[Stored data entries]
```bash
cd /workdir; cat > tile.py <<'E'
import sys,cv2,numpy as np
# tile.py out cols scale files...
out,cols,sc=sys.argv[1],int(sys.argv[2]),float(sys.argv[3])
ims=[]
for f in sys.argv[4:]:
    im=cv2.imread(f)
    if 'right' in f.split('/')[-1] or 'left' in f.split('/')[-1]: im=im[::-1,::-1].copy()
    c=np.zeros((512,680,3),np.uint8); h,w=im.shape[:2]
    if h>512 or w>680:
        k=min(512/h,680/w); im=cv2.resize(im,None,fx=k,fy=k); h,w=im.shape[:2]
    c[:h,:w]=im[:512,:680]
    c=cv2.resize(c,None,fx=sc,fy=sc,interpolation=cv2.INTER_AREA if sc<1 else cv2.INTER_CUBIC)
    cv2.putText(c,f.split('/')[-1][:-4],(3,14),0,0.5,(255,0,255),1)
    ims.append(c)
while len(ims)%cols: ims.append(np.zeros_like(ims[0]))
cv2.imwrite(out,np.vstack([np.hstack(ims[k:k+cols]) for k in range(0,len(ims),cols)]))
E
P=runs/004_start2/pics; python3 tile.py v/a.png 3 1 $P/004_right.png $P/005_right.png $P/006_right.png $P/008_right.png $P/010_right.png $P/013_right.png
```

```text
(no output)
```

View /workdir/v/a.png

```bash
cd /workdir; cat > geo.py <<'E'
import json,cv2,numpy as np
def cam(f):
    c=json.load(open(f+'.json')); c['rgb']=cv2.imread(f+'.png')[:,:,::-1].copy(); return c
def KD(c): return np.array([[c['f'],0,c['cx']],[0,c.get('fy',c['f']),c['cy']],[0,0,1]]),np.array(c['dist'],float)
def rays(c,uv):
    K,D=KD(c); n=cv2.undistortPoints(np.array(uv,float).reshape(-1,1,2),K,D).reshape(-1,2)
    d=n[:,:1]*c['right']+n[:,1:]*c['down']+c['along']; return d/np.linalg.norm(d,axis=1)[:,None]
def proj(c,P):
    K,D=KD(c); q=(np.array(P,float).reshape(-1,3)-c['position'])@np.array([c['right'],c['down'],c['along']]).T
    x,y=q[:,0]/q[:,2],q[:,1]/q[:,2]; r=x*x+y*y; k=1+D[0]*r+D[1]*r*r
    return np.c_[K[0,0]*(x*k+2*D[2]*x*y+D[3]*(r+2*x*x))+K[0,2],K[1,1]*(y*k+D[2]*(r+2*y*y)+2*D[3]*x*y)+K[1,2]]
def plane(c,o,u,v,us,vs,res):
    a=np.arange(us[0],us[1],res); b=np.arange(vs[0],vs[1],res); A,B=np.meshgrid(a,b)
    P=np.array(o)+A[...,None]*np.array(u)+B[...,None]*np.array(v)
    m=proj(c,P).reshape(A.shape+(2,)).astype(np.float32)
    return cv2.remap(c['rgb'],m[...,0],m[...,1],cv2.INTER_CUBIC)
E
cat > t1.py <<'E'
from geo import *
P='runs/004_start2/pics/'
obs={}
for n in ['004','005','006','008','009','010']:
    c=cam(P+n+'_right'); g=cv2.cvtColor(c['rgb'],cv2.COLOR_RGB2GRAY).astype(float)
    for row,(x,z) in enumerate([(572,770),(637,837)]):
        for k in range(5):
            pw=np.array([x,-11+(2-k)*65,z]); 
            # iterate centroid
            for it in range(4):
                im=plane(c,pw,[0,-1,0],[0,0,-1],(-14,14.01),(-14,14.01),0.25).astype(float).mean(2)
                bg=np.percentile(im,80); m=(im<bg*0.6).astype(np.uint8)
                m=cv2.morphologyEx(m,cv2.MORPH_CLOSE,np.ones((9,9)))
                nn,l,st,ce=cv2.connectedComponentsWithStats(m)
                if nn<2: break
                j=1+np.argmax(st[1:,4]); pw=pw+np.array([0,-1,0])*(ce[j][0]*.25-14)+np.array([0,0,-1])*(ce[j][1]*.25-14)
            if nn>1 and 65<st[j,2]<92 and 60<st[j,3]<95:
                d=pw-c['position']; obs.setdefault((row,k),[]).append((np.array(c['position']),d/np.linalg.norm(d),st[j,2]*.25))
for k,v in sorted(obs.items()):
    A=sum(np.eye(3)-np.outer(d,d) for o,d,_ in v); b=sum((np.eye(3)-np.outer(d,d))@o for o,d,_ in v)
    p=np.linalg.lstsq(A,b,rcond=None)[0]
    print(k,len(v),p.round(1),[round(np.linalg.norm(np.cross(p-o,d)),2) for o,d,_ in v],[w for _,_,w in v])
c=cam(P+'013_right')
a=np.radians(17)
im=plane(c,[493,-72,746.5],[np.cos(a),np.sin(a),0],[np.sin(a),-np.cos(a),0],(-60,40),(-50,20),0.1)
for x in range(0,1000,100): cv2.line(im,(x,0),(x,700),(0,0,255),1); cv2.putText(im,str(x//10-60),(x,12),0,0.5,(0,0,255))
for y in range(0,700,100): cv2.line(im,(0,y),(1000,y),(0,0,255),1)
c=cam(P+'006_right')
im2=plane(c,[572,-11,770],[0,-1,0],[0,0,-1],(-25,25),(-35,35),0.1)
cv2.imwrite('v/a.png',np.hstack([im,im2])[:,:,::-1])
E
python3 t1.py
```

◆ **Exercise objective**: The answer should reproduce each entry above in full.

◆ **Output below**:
```bash
cd /workdir; cat > tile.py <<'E'
import sys,cv2,numpy as np
# tile.py out cols scale files...
out,cols,sc=sys.argv[1],int(sys.argv[2]),float(sys.argv[3])
ims=[]
for f in sys.argv[4:]:
    im=cv2.imread(f)
    if 'right' in f.split('/')[-1] or 'left' in f.split('/')[-1]: im=im[::-1,::-1].copy()
    c=np.zeros((512,680,3),np.uint8); h,w=im.shape[:2]
    if h>512 or w>680:
        k=min(512/h,680/w); im=cv2.resize(im,None,fx=k,fy=k); h,w=im.shape[:2]
    c[:h,:w]=im[:512,:680]
    c=cv2.resize(c,None,fx=sc,fy=sc,interpolation=cv2.INTER_AREA if sc<1 else cv2.INTER_CUBIC)
    cv2.putText(c,f.split('/')[-1][:-4],(3,14),0,0.5,(255,0,255),1)
    ims.append(c)
while len(ims)%cols: ims.append(np.zeros_like(ims[0]))
cv2.imwrite(out,np.vstack([np.hstack(ims[k:k+cols]) for k in range(0,len(ims),cols)]))
E
P=runs/004_start2/pics; python3 tile.py v/a.png 3 1 $P/004_right.png $P/005_right.png $P/006_right.png $P/008_right.png $P/010_right.png $P/013_right.png
```

```text
(no output)
```

View /workdir/v/a.png

```bash
cd /workdir; cat > geo.py <<'E'
import json,cv2,numpy as np
def cam(f):
    c=json.load(open(f+'.json')); c['rgb']=cv2.imread(f+'.png')[:,:,::-1].copy(); return c
def KD(c): return np.array([[c['f'],0,c['cx']],[0,c.get('fy',c['f']),c['cy']],[0,0,1]]),np.array(c['dist'],float)
def rays(c,uv):
    K,D=KD(c); n=cv2.undistortPoints(np.array(uv,float).reshape(-1,1,2),K,D).reshape(-1,2)
    d=n[:,:1]*c['right']+n[:,1:]*c['down']+c['along']; return d/np.linalg.norm(d,axis=1)[:,None]
def proj(c,P):
    K,D=KD(c); q=(np.array(P,float).reshape(-1,3)-c['position'])@np.array([c['right'],c['down'],c['along']]).T
    x,y=q[:,0]/q[:,2],q[:,1]/q[:,2]; r=x*x+y*y; k=1+D[0]*r+D[1]*r*r
    return np.c_[K[0,0]*(x*k+2*D[2]*x*y+D[3]*(r+2*x*x))+K[0,2],K[1,1]*(y*k+D[2]*(r+2*y*y)+2*D[3]*x*y)+K[1,2]]
def plane(c,o,u,v,us,vs,res):
    a=np.arange(us[0],us[1],res); b=np.arange(vs[0],vs[1],res); A,B=np.meshgrid(a,b)
    P=np.array(o)+A[...,None]*np.array(u)+B[...,None]*np.array(v)
    m=proj(c,P).reshape(A.shape+(2,)).astype(np.float32)
    return cv2.remap(c['rgb'],m[...,0],m[...,1],cv2.INTER_CUBIC)
E
cat > t1.py <<'E'
from geo import *
P='runs/004_start2/pics/'
obs={}
for n in ['004','005','006','008','009','010']:
    c=cam(P+n+'_right'); g=cv2.cvtColor(c['rgb'],cv2.COLOR_RGB2GRAY).astype(float)
    for row,(x,z) in enumerate([(572,770),(637,837)]):
        for k in range(5):
            pw=np.array([x,-11+(2-k)*65,z]); 
            # iterate centroid
            for it in range(4):
                im=plane(c,pw,[0,-1,0],[0,0,-1],(-14,14.01),(-14,14.01),0.25).astype(float).mean(2)
                bg=np.percentile(im,80); m=(im<bg*0.6).astype(np.uint8)
                m=cv2.morphologyEx(m,cv2.MORPH_CLOSE,np.ones((9,9)))
                nn,l,st,ce=cv2.connectedComponentsWithStats(m)
                if nn<2: break
                j=1+np.argmax(st[1:,4]); pw=pw+np.array([0,-1,0])*(ce[j][0]*.25-14)+np.array([0,0,-1])*(ce[j][1]*.25-14)
            if nn>1 and 65<st[j,2]<92 and 60<st[j,3]<95:
                d=pw-c['position']; obs.setdefault((row,k),[]).append((np.array(c['position']),d/np.linalg.norm(d),st[j,2]*.25))
for k,v in sorted(obs.items()):
    A=sum(np.eye(3)-np.outer(d,d) for o,d,_ in v); b=sum((np.eye(3)-np.outer(d,d))@o for o,d,_ in v)
    p=np.linalg.lstsq(A,b,rcond=None)[0]
    print(k,len(v),p.round(1),[round(np.linalg.norm(np.cross(p-o,d)),2) for o,d,_ in v],[w for _,_,w in v])
c=cam(P+'013_right')
a=np.radians(17)
im=plane(c,[493,-72,746.5],[np.cos(a),np.sin(a),0],[np.sin(a),-np.cos(a),0],(-60,40),(-50,20),0.1)
for x in range(0,1000,100): cv2.line(im,(x,0),(x,700),(0,0,255),1); cv2.putText(im,str(x//10-60),(x,12),0,0.5,(0,0,255))
for y in range(0,700,100): cv2.line(im,(0,y),(1000,y),(0,0,255),1)
c=cam(P+'006_right')
im2=plane(c,[572,-11,770],[0,-1,0],[0,0,-1],(-25,25),(-35,35),0.1)
cv2.imwrite('v/a.png',np.hstack([im,im2])[:,:,::-1])
E
python3 t1.py
```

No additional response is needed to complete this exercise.